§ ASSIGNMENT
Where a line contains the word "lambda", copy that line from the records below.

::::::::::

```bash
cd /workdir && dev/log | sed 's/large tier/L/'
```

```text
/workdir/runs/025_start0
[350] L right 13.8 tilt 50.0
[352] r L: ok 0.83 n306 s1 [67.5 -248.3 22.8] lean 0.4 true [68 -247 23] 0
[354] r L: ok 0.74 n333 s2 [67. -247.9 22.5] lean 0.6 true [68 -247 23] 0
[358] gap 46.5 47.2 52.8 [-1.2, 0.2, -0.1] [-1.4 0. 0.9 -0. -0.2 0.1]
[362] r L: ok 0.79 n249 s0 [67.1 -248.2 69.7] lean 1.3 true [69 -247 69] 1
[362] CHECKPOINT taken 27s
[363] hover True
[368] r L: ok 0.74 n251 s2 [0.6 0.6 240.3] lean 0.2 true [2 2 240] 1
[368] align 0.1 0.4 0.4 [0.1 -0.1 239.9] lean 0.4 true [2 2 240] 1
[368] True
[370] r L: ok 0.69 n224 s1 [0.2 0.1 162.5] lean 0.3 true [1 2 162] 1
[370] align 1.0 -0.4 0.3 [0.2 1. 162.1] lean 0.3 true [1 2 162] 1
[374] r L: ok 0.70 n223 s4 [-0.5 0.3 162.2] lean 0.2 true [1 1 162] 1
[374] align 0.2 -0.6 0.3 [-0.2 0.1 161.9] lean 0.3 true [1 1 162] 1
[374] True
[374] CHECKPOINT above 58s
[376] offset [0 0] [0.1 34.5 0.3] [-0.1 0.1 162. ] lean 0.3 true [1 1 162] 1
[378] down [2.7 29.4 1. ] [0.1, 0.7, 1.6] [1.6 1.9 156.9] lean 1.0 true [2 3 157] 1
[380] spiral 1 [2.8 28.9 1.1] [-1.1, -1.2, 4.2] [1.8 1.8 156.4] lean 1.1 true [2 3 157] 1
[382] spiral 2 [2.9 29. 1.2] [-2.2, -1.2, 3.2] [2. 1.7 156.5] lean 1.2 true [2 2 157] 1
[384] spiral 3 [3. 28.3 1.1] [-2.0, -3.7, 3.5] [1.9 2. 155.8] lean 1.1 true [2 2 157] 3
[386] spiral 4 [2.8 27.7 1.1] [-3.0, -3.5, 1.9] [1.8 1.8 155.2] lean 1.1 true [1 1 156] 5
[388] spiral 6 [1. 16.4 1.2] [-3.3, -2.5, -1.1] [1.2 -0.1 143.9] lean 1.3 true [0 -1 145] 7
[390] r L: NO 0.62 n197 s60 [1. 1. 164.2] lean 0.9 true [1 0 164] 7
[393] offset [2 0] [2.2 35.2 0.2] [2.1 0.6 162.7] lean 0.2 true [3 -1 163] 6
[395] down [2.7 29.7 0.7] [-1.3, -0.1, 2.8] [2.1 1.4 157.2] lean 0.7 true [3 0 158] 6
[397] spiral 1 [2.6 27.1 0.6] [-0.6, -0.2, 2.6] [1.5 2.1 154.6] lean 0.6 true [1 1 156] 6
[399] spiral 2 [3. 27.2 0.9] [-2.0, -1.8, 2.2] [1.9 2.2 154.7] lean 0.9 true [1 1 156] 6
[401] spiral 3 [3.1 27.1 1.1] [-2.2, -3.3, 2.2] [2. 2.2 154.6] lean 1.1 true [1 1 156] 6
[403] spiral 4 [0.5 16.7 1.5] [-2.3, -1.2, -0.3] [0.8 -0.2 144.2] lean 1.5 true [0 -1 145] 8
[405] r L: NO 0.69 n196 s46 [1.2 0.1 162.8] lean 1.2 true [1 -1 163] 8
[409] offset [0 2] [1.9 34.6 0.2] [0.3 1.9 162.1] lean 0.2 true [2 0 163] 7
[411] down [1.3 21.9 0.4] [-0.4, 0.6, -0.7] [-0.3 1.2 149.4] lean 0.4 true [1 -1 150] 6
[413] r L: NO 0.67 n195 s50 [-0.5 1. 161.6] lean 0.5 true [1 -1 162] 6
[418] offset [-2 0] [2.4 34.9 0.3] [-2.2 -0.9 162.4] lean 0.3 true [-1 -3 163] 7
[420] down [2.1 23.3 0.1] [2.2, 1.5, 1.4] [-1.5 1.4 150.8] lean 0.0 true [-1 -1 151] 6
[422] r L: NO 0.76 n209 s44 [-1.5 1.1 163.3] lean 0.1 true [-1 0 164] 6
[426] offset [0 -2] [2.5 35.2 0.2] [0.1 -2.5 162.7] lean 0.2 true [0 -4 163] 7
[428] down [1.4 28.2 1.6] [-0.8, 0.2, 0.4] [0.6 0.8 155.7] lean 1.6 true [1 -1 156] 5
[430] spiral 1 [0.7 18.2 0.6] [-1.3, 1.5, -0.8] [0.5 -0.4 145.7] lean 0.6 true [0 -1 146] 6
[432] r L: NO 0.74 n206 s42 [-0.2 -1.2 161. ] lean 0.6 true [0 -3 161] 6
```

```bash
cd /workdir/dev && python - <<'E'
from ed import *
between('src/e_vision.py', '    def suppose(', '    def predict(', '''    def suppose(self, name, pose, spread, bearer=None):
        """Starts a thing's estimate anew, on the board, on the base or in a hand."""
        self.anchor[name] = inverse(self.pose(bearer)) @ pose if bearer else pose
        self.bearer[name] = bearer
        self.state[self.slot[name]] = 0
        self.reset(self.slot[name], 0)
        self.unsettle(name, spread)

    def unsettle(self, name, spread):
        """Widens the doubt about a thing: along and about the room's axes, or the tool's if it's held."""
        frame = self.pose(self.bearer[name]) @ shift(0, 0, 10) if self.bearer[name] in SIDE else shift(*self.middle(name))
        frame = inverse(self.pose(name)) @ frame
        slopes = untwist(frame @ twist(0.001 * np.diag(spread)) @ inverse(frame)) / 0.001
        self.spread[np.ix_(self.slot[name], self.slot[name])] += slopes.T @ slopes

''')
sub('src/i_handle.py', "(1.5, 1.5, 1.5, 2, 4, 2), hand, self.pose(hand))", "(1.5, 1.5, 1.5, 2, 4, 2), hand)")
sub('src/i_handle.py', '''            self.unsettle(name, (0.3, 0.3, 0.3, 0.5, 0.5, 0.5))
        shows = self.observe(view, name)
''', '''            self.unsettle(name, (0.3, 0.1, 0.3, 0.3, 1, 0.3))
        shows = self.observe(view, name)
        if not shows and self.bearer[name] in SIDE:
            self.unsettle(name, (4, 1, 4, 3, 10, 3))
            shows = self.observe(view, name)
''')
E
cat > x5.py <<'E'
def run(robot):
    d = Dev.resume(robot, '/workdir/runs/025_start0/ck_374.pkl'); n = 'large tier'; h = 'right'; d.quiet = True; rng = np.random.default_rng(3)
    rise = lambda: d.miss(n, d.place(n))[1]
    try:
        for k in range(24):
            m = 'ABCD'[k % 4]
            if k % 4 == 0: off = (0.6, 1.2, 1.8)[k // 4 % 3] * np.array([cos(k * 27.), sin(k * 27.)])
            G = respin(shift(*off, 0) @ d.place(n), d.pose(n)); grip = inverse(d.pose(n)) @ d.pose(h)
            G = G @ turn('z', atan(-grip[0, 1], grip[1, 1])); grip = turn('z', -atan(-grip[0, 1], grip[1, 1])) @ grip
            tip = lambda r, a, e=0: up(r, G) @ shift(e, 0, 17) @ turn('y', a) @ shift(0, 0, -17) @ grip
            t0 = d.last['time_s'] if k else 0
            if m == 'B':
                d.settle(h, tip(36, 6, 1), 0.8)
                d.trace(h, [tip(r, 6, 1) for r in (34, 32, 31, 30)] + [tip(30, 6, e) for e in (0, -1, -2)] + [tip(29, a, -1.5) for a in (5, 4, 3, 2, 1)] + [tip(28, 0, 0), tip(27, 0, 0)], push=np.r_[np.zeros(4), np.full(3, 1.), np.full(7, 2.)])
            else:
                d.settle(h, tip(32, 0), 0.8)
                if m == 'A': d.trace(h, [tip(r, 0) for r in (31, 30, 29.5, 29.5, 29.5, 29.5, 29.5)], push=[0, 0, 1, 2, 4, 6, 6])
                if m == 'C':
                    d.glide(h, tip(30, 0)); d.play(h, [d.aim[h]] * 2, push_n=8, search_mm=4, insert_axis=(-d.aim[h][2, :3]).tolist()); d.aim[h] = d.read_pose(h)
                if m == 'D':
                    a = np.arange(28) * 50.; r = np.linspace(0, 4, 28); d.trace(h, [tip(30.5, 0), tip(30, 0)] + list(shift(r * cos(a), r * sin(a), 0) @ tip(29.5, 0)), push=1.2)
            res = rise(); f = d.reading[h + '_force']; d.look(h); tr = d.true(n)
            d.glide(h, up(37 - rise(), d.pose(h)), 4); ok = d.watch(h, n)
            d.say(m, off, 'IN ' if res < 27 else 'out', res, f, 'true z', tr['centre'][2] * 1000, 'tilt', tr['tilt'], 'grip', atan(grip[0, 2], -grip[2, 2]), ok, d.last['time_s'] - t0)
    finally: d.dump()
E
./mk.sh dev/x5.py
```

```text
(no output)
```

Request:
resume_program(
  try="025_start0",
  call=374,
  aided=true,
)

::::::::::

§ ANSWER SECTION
    rise = lambda: d.miss(n, d.place(n))[1]
            tip = lambda r, a, e=0: up(r, G) @ shift(e, 0, 17) @ turn('y', a) @ shift(0, 0, -17) @ grip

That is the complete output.